The shadow man fell to Earth

Val Lewton

 

Val Lewton: The Man in the Shadows (2007)

Tasked with producing profitable low-budget films for RKO studios in the early 1940s, Val Lewton delivered such well-regarded films as Cat People (1942), I Walked with a Zombie (1943), The Seventh Victim (1943), and The Curse of the Cat People (1944).

Relying on innuendo and intimation, his films were minimalist productions focused on atmosphere and mood over elaborate effects.

He brought directors Jacques Tourneur and Robert Wise to prominence and resurrected the career of Boris Karloff post-Frankenstein (1931).

Narrator Martin Scorsese shepherded this documentary to fruition. His passion for film history and appreciation for its unheralded stars is admirable.

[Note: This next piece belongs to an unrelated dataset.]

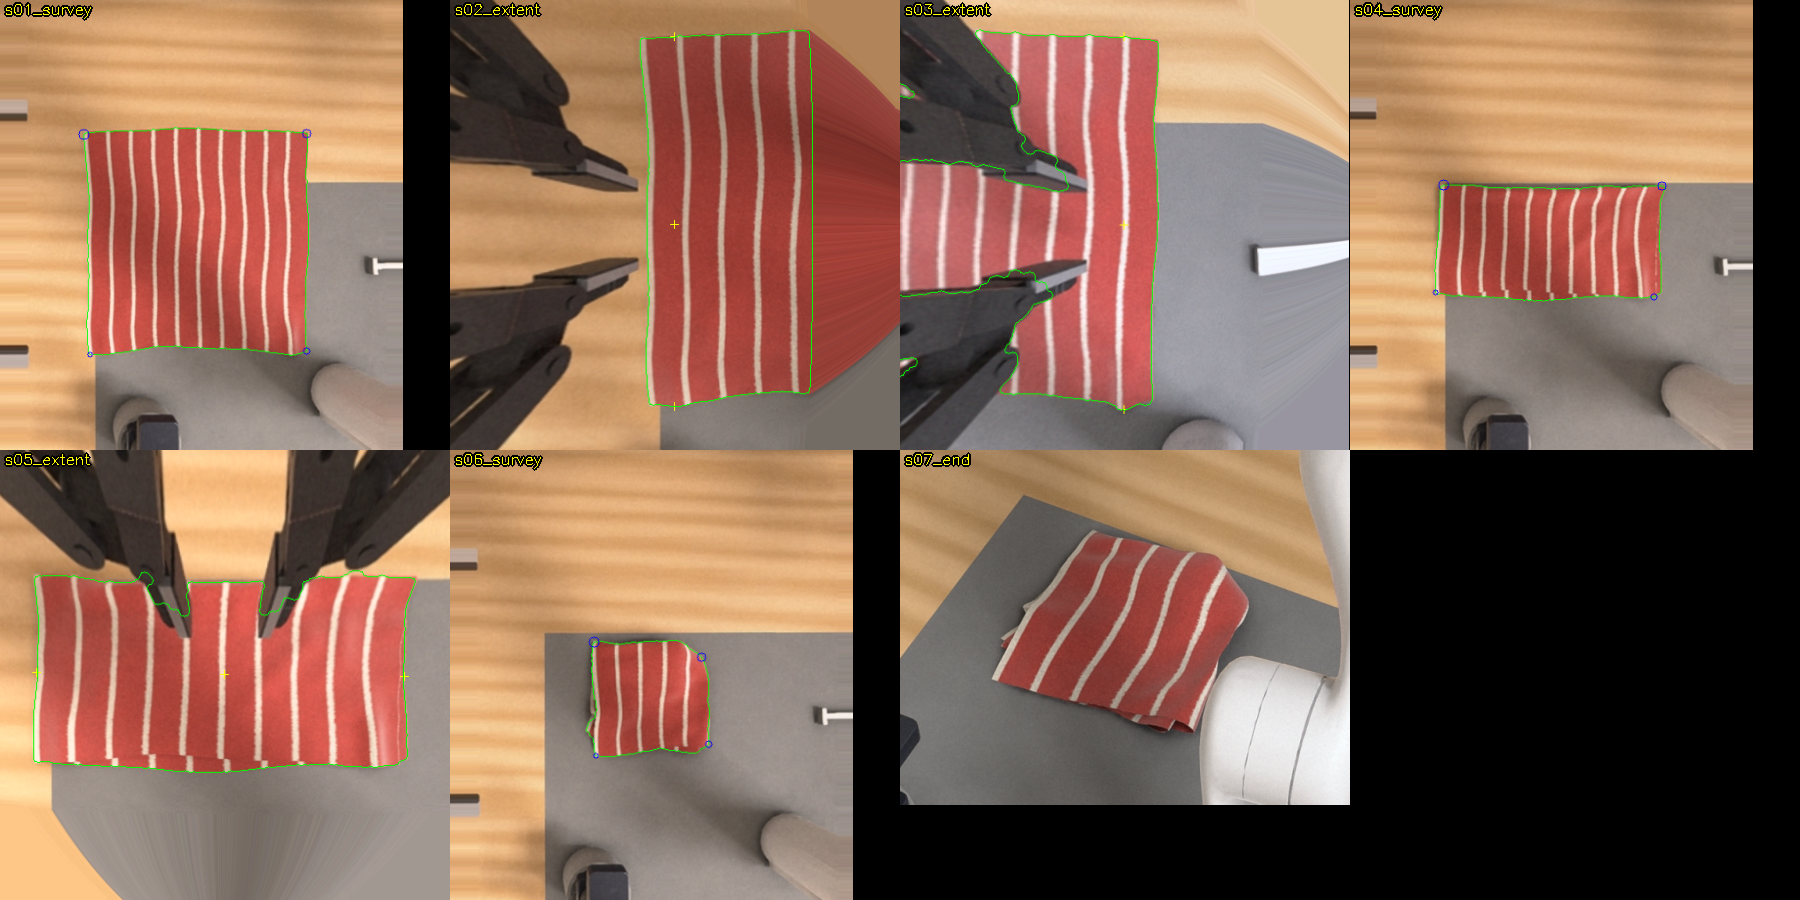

Sadly, Lewton died a poor man following a heart attack at age forty-six. Thankfully, he’s finally receiving some much deserved recognition.

 

The Man Wh Fell to Earth (1976)

 

The Man Who Fell to Earth (1976)

Extraterrestrial Thomas Jerome Newton (David Bowie) came to earth seeking water to take back to his planet.

With the help of patent attorney Oliver Farnsworth (Buck Henry), he used his advanced technology to build a major company as a front for his activities.

When one of his employees, Dr. Nathan Bryce (Rip Torn), realizes the truth, he exposes Newton to the government who capture and experiment on him. After several years confinement, Newton’s now middle-aged human girlfriend, Mary Lou, visits him in prison, but discovers he hasn’t aged.

After many years in prison, Newton escapes and builds a lonely life on earth, haunted by his failure to save his home planet.

In the 1970s, Nicholas Roeg directed a series of unconventional and offbeat films including Performance (1970), Walkabout (1971), and Don’t Look Now (1973), but as tastes changed his films have become less boundary pushing and more mainstream, like the children’s film The Witches (1990).

This weird and ambiguous film is the perfect debut for David Bowie; Buck Henry is good, but it’s stunt casting; and watching this, it’s difficult to believe Rip Torn would later become Patches O’Houlihan.

I applaud the film’s willingness to stretch the limits of the medium, but it never finds a dramatic rhythm, and becomes a series of impressions rather than a narrative. It is a sort of hypnotic visual feast, but there are long stretches of boredom, which approximate the long stretches of boredom in Newton’s life, but doesn’t make an enjoyable film.